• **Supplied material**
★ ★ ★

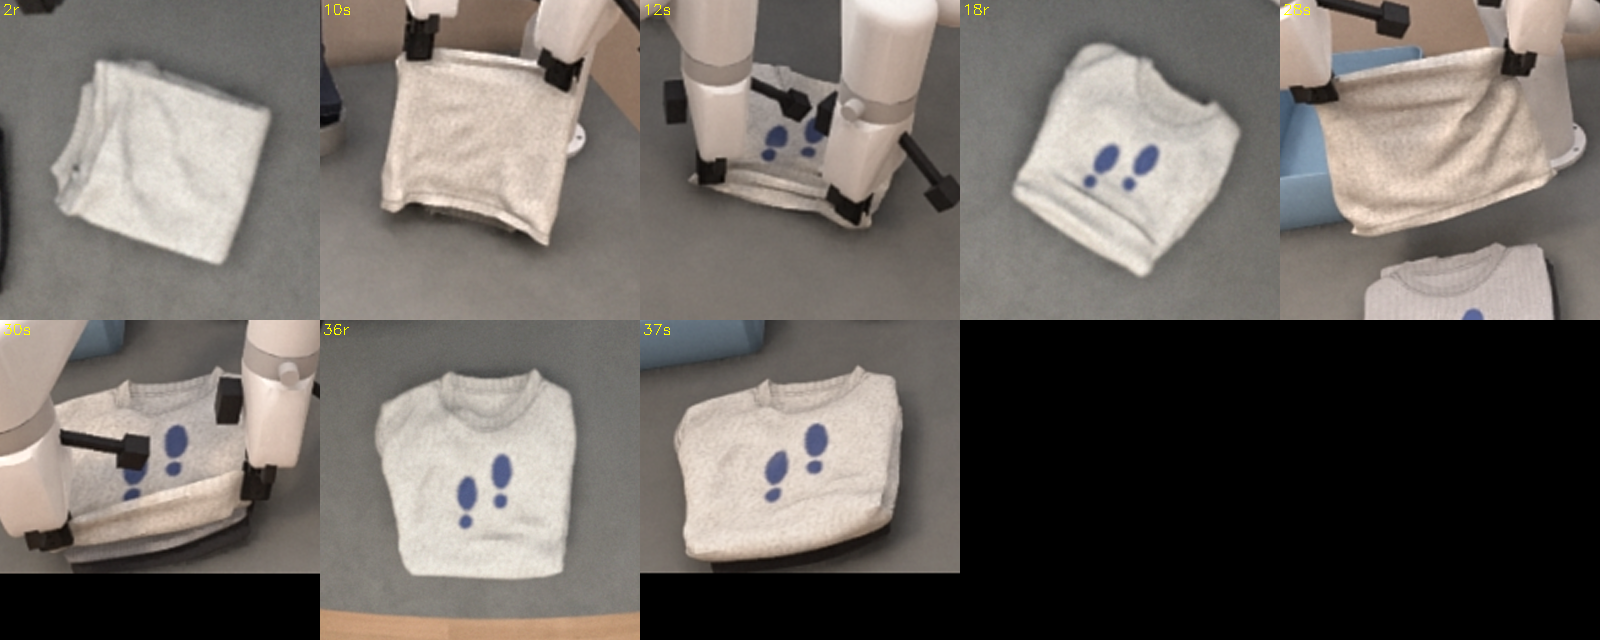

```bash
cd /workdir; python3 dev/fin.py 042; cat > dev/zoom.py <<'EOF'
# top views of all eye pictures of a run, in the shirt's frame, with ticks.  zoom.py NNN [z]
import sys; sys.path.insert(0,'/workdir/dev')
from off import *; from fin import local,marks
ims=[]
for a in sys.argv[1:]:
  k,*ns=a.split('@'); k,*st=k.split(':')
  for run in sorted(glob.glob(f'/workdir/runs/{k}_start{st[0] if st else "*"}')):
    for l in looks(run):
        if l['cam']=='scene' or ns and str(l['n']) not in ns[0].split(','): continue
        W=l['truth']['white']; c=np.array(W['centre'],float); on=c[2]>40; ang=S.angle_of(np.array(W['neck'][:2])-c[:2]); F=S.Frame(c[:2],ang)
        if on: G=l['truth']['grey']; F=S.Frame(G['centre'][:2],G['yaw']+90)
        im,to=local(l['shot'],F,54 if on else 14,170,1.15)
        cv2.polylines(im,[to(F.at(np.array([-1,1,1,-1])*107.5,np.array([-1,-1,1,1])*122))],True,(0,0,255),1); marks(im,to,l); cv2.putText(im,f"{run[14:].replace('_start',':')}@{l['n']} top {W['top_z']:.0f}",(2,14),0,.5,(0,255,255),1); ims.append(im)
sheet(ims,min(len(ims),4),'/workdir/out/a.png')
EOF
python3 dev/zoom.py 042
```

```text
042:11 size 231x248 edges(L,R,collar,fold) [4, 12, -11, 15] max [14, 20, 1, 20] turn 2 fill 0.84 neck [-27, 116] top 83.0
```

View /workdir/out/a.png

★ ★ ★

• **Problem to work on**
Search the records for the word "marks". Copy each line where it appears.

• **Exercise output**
from off import *; from fin import local,marks
        cv2.polylines(im,[to(F.at(np.array([-1,1,1,-1])*107.5,np.array([-1,-1,1,1])*122))],True,(0,0,255),1); marks(im,to,l); cv2.putText(im,f"{run[14:].replace('_start',':')}@{l['n']} top {W['top_z']:.0f}",(2,14),0,.5,(0,255,255),1); ims.append(im)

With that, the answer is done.